To effectively integrate self-supervision signals into our model, a deliberate design consideration is essential. This includes determining where in the architecture to situate embeddings for similarity-based retrieval, given that global attribute features are more directly relevant to these embeddings than classification probabilities. To this end, we have strategically placed embeddings for similarity-based retrieval immediately after the layer where output features are influenced by self-supervised signals. Additionally, we have carefully considered the placement of normalization operations, ensuring that they do not impact the head of the network on the self-supervised loss function side. We have placed them after the branch leading to the head of the network on the supervised loss function side.
Our self-supervised loss diverges from conventional self-supervised losses in several aspects. Self-supervised learning is frequently introduced in the context of representation learning, wherein the acquired representation, or feature, is fixed (the learned neural network is frozen), and the representation is employed for other tasks during the so-called fine-tuning phase [9, 12]. In this paper, we utilize self-supervised learning to enhance task performance and propose adapted learning techniques. Specifically, 1) during the fine-tuning phase, the neural network is not frozen, allowing the entire network to be trained to capitalize on its expressivity. 2) Self-supervised learning signals are employed even in the fine-tuning phase. 3) Augmentation is omitted for self-supervised learning during the fine-tuning phase, enabling our neural network model to be trained with higher quality data. Overall, we consider the self-supervised signal as an auxiliary loss in relation to the primary metric learning loss, which improves performance compared to employing the standard self-supervised approach, where the learned neural network is frozen during the fine-tuning phase.
To further leverage the self-supervised signals, especially to address situations where real-world data doesn’t always have clean and informative tags, we empirically demonstrate that our method is also effective in addressing semi-supervised scenarios where obtaining human-annotated tags for music tracks is expensive and tags may not always be available for all music tracks used in training models.
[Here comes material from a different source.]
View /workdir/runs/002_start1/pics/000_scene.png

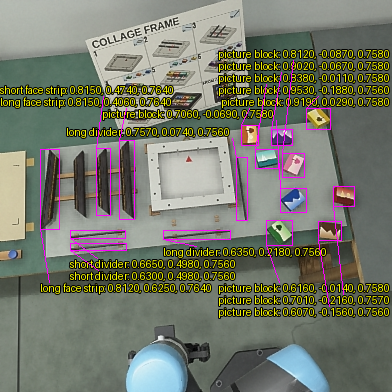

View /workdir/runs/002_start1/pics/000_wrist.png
Notably, the improvement over existing methods was even more significant in situations where only 1% of the songs in the database were tagged.
Our primary contributions can be summarized as follows:
- We propose a model architecture and a training algorithm that employ self-supervised learning to boost the performance of similarity-based music retrieval in both supervised and semi-supervised contexts.
- We introduce a self-supervised auxiliary loss for similarity-based music retrieval and music auto-tagging, which serves to augment the outcomes in comparison to the conventional self-supervised approach within the supervised scenario.
The remainder of this paper is organized as follows: Section 2 delves into the literature review, offering insights into prior research and identifying gaps in the current knowledge, complementing this section of introduction. Section 3 describes some preliminary technical terms which serve as the basic knowledge to understand the methodology of the paper. Section 4 presents the methodology, introducing our problem setting and detailing the architecture and objective functions of our proposed model. Section 5 offers experimental setups, providing information on datasets we use for experiments, detailed model configurations, evaluation metrics, and baseline methods. Section 6 describes the experimental results of our proposed model, comparing with baseline methods and variations of our models. Finally, Section 7 concludes the paper, summarizing the main points.
2 Related work
Spijkervet and Burgoyne demonstrated the effectiveness of SimCLR-based self-supervised learning for music auto-tagging [9]. We show that self-supervised learning is effective not only for auto-tagging but also for similarity-based music retrieval. Furthermore, our aim is to improve practical performance rather than merely evaluating representation quality. To this end, we propose a self-supervised auxiliary loss accompanied by a simple modified procedure that outperforms their self-supervised approach.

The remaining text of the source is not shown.